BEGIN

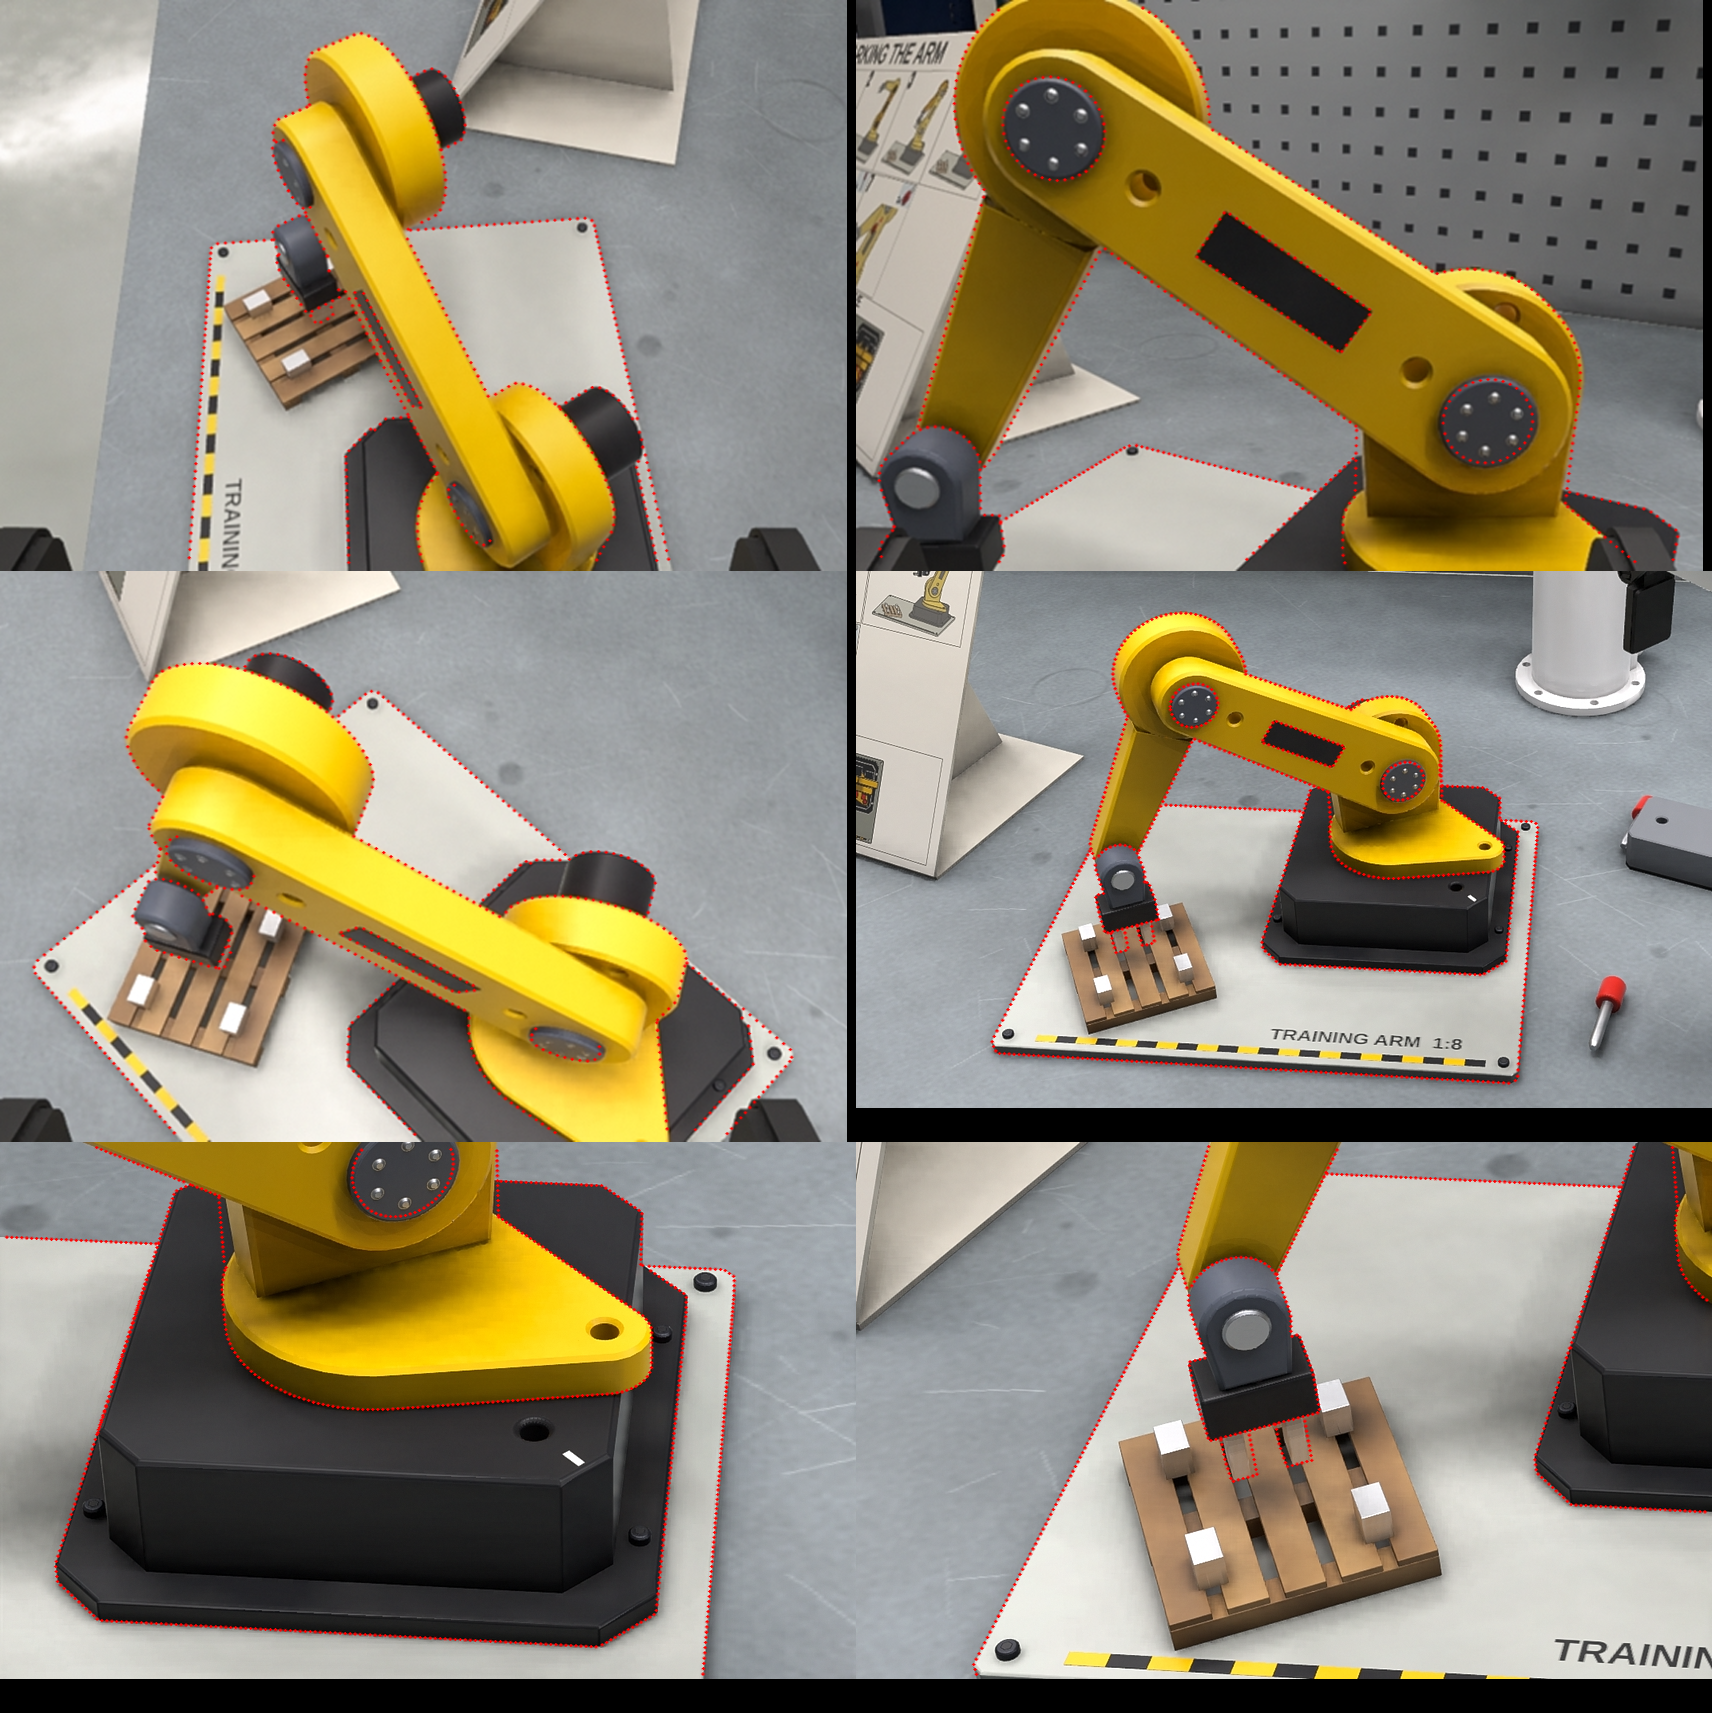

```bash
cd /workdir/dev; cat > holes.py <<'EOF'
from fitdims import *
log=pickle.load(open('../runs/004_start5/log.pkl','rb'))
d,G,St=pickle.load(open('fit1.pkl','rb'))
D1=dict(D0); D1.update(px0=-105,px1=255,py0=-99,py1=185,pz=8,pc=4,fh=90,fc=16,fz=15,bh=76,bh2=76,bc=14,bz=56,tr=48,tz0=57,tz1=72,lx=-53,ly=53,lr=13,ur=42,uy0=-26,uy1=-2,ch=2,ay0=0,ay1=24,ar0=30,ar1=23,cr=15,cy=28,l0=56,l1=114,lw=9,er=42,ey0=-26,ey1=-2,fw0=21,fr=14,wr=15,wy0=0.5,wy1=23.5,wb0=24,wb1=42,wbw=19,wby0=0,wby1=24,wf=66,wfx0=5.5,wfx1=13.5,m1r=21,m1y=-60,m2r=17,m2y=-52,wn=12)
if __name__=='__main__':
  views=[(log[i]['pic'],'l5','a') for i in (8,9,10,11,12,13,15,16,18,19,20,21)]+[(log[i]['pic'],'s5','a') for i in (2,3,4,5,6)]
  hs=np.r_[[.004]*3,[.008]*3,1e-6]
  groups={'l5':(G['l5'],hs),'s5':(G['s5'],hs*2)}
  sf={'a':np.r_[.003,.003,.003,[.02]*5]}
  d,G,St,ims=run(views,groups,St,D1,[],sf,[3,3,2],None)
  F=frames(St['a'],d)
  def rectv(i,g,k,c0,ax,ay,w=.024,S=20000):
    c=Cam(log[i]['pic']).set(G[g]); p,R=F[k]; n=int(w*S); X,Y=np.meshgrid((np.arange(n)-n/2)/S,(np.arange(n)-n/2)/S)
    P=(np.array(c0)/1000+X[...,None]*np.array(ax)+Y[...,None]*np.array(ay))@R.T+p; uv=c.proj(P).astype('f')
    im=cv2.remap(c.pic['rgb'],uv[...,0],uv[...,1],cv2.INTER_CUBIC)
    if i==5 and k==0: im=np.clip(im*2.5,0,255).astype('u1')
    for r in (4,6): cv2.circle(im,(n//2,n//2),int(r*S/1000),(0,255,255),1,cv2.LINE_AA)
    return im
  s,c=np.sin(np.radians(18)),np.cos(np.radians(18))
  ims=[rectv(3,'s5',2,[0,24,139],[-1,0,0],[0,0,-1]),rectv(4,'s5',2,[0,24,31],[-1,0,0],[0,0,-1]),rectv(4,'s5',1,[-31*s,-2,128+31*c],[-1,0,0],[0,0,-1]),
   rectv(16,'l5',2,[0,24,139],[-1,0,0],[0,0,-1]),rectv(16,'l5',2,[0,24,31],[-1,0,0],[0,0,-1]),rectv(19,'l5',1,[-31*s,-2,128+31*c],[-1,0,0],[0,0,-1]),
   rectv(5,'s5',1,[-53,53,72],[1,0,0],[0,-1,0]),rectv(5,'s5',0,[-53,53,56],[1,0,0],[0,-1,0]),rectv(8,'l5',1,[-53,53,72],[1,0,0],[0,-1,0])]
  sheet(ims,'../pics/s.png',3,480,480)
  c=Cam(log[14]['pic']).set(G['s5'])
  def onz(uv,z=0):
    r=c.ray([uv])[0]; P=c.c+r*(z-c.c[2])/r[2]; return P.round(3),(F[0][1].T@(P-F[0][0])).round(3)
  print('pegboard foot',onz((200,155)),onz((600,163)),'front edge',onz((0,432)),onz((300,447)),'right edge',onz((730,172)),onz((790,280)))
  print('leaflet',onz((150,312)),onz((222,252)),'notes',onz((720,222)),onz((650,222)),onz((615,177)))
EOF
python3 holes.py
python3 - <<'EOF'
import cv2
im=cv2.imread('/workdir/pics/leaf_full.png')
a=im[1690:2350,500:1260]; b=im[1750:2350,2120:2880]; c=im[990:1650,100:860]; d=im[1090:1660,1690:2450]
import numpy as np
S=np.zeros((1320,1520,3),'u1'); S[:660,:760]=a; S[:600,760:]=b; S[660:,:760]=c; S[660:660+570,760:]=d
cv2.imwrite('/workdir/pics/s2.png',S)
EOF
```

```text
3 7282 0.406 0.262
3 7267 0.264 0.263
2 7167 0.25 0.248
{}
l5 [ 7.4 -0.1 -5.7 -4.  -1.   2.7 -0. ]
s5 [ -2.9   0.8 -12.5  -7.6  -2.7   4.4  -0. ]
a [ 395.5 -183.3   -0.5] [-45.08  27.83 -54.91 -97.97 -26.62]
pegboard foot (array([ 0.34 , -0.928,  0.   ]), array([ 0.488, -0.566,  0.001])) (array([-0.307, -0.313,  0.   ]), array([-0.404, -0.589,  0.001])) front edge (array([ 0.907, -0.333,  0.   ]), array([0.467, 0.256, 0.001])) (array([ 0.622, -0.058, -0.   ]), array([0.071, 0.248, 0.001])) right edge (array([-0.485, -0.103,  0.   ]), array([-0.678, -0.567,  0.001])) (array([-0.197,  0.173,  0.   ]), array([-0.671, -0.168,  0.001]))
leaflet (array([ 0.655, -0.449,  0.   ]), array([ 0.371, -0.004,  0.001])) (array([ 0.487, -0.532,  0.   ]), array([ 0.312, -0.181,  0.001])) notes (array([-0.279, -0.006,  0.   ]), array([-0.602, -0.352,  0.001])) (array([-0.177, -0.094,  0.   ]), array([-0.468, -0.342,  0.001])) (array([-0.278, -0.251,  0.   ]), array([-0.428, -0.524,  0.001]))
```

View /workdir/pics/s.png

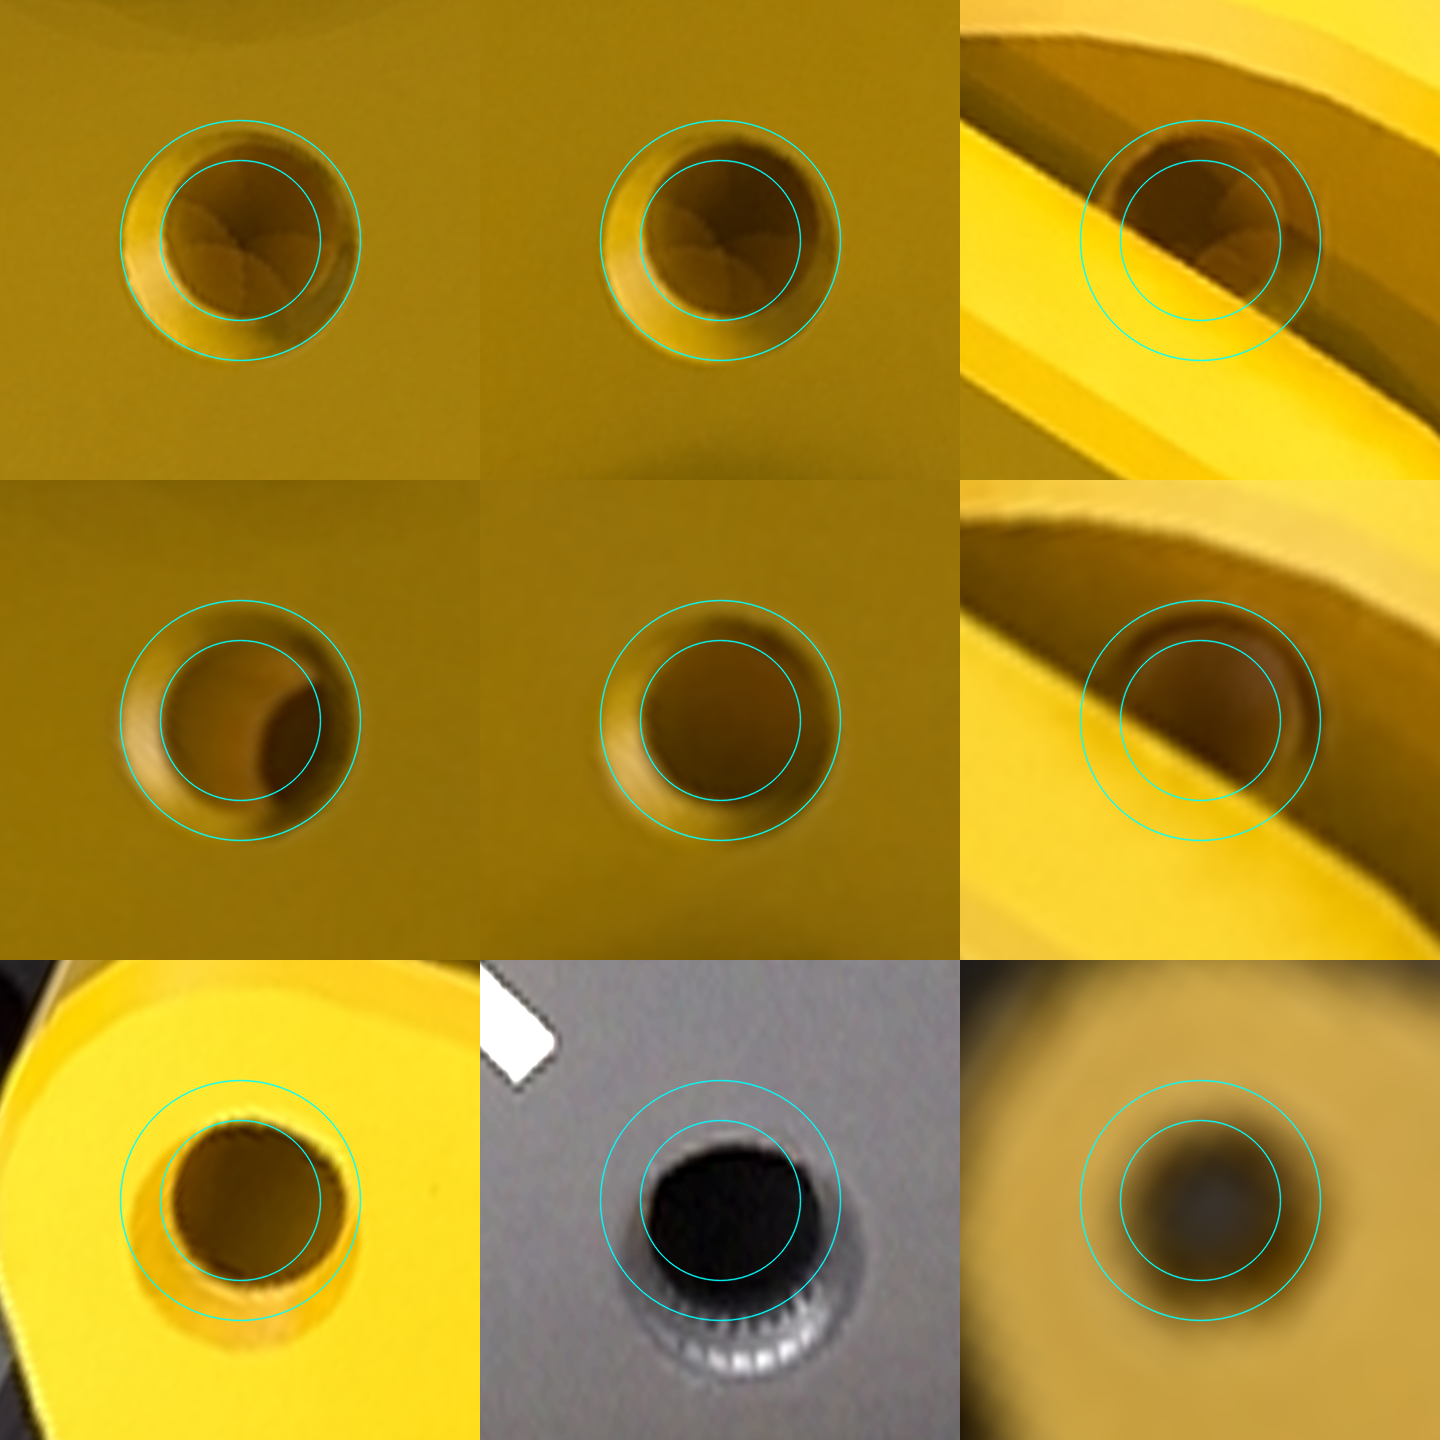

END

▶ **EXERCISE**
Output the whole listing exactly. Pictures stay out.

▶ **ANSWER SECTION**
```bash
cd /workdir/dev; cat > holes.py <<'EOF'
from fitdims import *
log=pickle.load(open('../runs/004_start5/log.pkl','rb'))
d,G,St=pickle.load(open('fit1.pkl','rb'))
D1=dict(D0); D1.update(px0=-105,px1=255,py0=-99,py1=185,pz=8,pc=4,fh=90,fc=16,fz=15,bh=76,bh2=76,bc=14,bz=56,tr=48,tz0=57,tz1=72,lx=-53,ly=53,lr=13,ur=42,uy0=-26,uy1=-2,ch=2,ay0=0,ay1=24,ar0=30,ar1=23,cr=15,cy=28,l0=56,l1=114,lw=9,er=42,ey0=-26,ey1=-2,fw0=21,fr=14,wr=15,wy0=0.5,wy1=23.5,wb0=24,wb1=42,wbw=19,wby0=0,wby1=24,wf=66,wfx0=5.5,wfx1=13.5,m1r=21,m1y=-60,m2r=17,m2y=-52,wn=12)
if __name__=='__main__':
  views=[(log[i]['pic'],'l5','a') for i in (8,9,10,11,12,13,15,16,18,19,20,21)]+[(log[i]['pic'],'s5','a') for i in (2,3,4,5,6)]
  hs=np.r_[[.004]*3,[.008]*3,1e-6]
  groups={'l5':(G['l5'],hs),'s5':(G['s5'],hs*2)}
  sf={'a':np.r_[.003,.003,.003,[.02]*5]}
  d,G,St,ims=run(views,groups,St,D1,[],sf,[3,3,2],None)
  F=frames(St['a'],d)
  def rectv(i,g,k,c0,ax,ay,w=.024,S=20000):
    c=Cam(log[i]['pic']).set(G[g]); p,R=F[k]; n=int(w*S); X,Y=np.meshgrid((np.arange(n)-n/2)/S,(np.arange(n)-n/2)/S)
    P=(np.array(c0)/1000+X[...,None]*np.array(ax)+Y[...,None]*np.array(ay))@R.T+p; uv=c.proj(P).astype('f')
    im=cv2.remap(c.pic['rgb'],uv[...,0],uv[...,1],cv2.INTER_CUBIC)
    if i==5 and k==0: im=np.clip(im*2.5,0,255).astype('u1')
    for r in (4,6): cv2.circle(im,(n//2,n//2),int(r*S/1000),(0,255,255),1,cv2.LINE_AA)
    return im
  s,c=np.sin(np.radians(18)),np.cos(np.radians(18))
  ims=[rectv(3,'s5',2,[0,24,139],[-1,0,0],[0,0,-1]),rectv(4,'s5',2,[0,24,31],[-1,0,0],[0,0,-1]),rectv(4,'s5',1,[-31*s,-2,128+31*c],[-1,0,0],[0,0,-1]),
   rectv(16,'l5',2,[0,24,139],[-1,0,0],[0,0,-1]),rectv(16,'l5',2,[0,24,31],[-1,0,0],[0,0,-1]),rectv(19,'l5',1,[-31*s,-2,128+31*c],[-1,0,0],[0,0,-1]),
   rectv(5,'s5',1,[-53,53,72],[1,0,0],[0,-1,0]),rectv(5,'s5',0,[-53,53,56],[1,0,0],[0,-1,0]),rectv(8,'l5',1,[-53,53,72],[1,0,0],[0,-1,0])]
  sheet(ims,'../pics/s.png',3,480,480)
  c=Cam(log[14]['pic']).set(G['s5'])
  def onz(uv,z=0):
    r=c.ray([uv])[0]; P=c.c+r*(z-c.c[2])/r[2]; return P.round(3),(F[0][1].T@(P-F[0][0])).round(3)
  print('pegboard foot',onz((200,155)),onz((600,163)),'front edge',onz((0,432)),onz((300,447)),'right edge',onz((730,172)),onz((790,280)))
  print('leaflet',onz((150,312)),onz((222,252)),'notes',onz((720,222)),onz((650,222)),onz((615,177)))
EOF
python3 holes.py
python3 - <<'EOF'
import cv2
im=cv2.imread('/workdir/pics/leaf_full.png')
a=im[1690:2350,500:1260]; b=im[1750:2350,2120:2880]; c=im[990:1650,100:860]; d=im[1090:1660,1690:2450]
import numpy as np
S=np.zeros((1320,1520,3),'u1'); S[:660,:760]=a; S[:600,760:]=b; S[660:,:760]=c; S[660:660+570,760:]=d
cv2.imwrite('/workdir/pics/s2.png',S)
EOF
```

```text
3 7282 0.406 0.262
3 7267 0.264 0.263
2 7167 0.25 0.248
{}
l5 [ 7.4 -0.1 -5.7 -4.  -1.   2.7 -0. ]
s5 [ -2.9   0.8 -12.5  -7.6  -2.7   4.4  -0. ]
a [ 395.5 -183.3   -0.5] [-45.08  27.83 -54.91 -97.97 -26.62]
pegboard foot (array([ 0.34 , -0.928,  0.   ]), array([ 0.488, -0.566,  0.001])) (array([-0.307, -0.313,  0.   ]), array([-0.404, -0.589,  0.001])) front edge (array([ 0.907, -0.333,  0.   ]), array([0.467, 0.256, 0.001])) (array([ 0.622, -0.058, -0.   ]), array([0.071, 0.248, 0.001])) right edge (array([-0.485, -0.103,  0.   ]), array([-0.678, -0.567,  0.001])) (array([-0.197,  0.173,  0.   ]), array([-0.671, -0.168,  0.001]))
leaflet (array([ 0.655, -0.449,  0.   ]), array([ 0.371, -0.004,  0.001])) (array([ 0.487, -0.532,  0.   ]), array([ 0.312, -0.181,  0.001])) notes (array([-0.279, -0.006,  0.   ]), array([-0.602, -0.352,  0.001])) (array([-0.177, -0.094,  0.   ]), array([-0.468, -0.342,  0.001])) (array([-0.278, -0.251,  0.   ]), array([-0.428, -0.524,  0.001]))
```

View /workdir/pics/s.png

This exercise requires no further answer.